Ralph A. Dunham (December 21, 1906 – September 24, 1959) was an American attorney and 18th Attorney General of South Dakota between 1951 and 1955.

==Education and career==
Dunham graduated from the University of Iowa College of Law.

===1950 Attorney General election===

On July 10, 1950, the Democratic convention was held in Huron. George A. Bangs was nominated. Further candidates considered were Albert F. Ulmer of Menno, Ralph Hutchinson of Huron, William Holland of Webster, D.C. "Cliff" Walsh of Miller, the 1948 Democratic nominee decided that he would not run again.
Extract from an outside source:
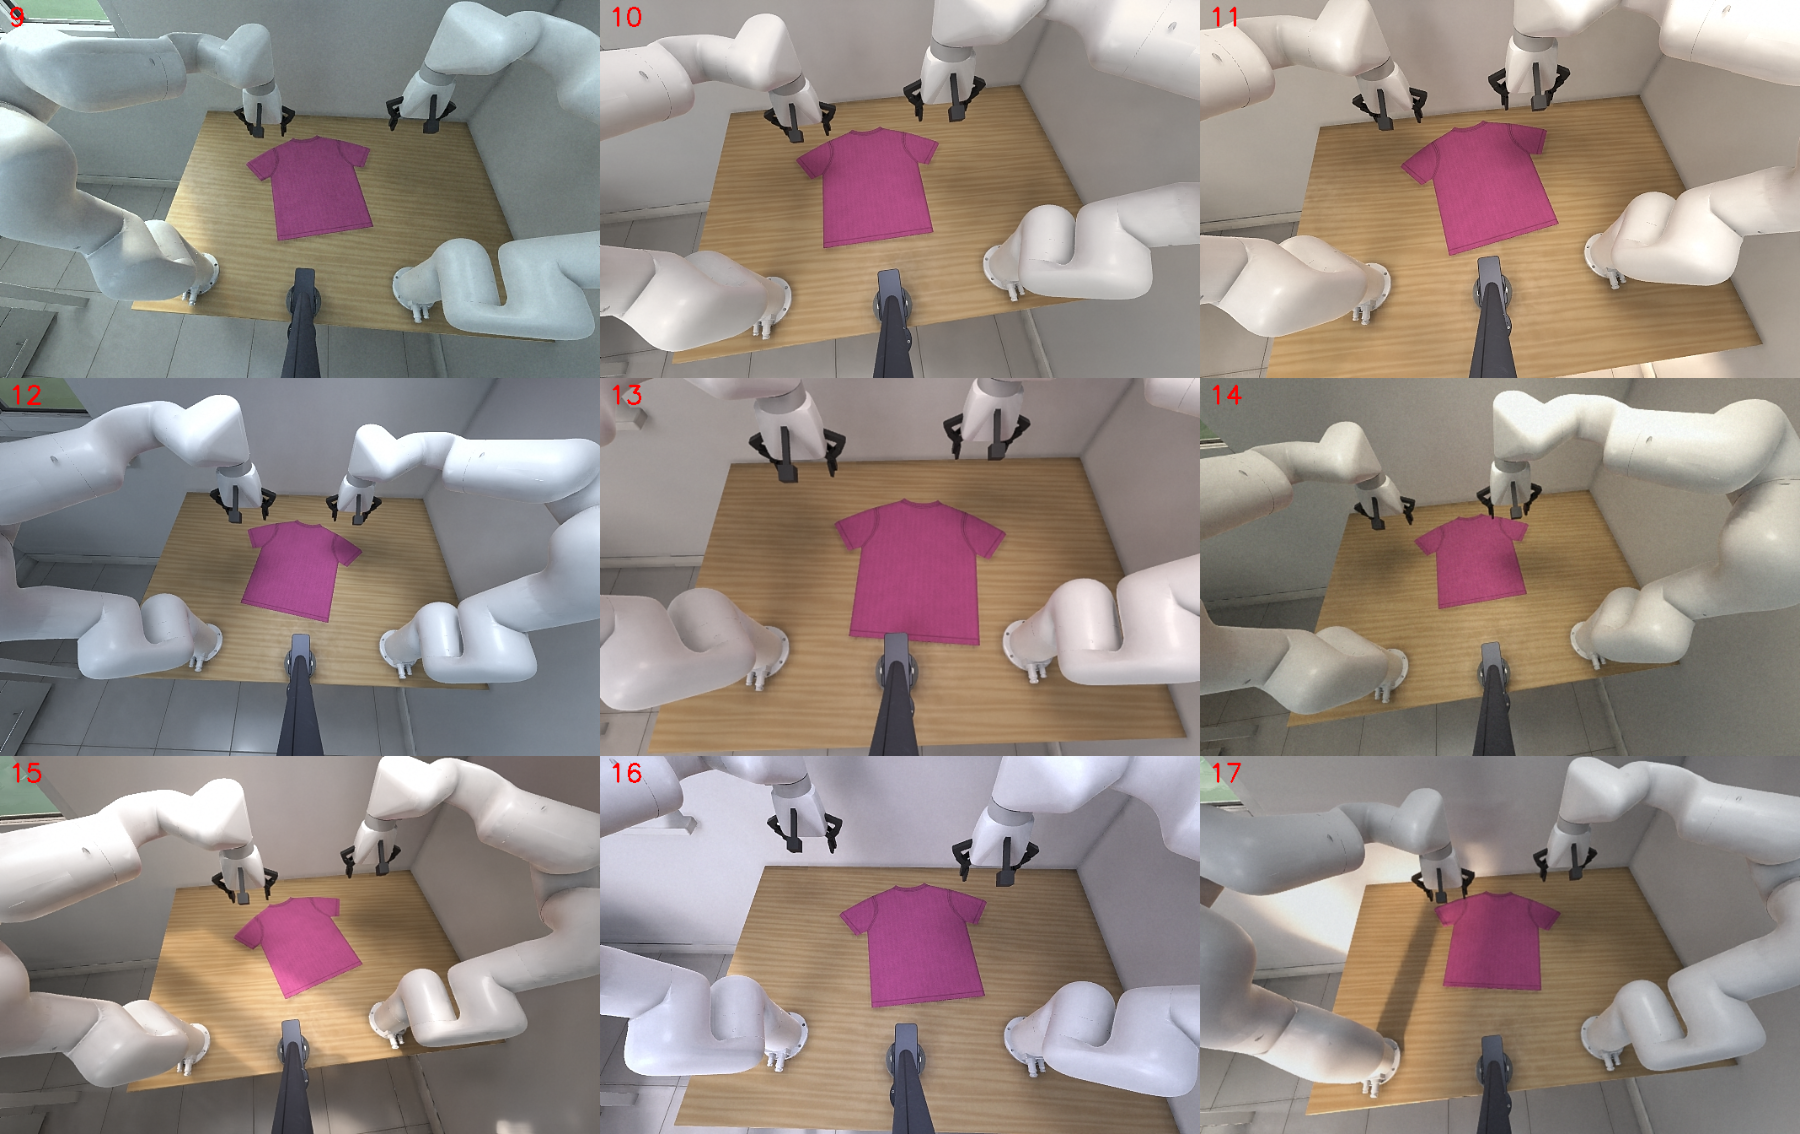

On July 17, 1950, the Republican convention was held in Pierre. Five candidates competed: Gene Pruitt of Sioux Falls; Ralph Dunham of Clark; Rex Sheild of Salem; Dave MacFarlane of Montrose and Raymond Heib of Ipswich who withdrew before the voting began. Dunham and Sheild advanced and Dunham prevailed with the nomination.

Dunham was elected as Attorney General of South Dakota with 144,694 votes to Bangs 97,792 votes.

===1952 Attorney General election===
On July 22, 1952, Dunham was re-nominated without opposition.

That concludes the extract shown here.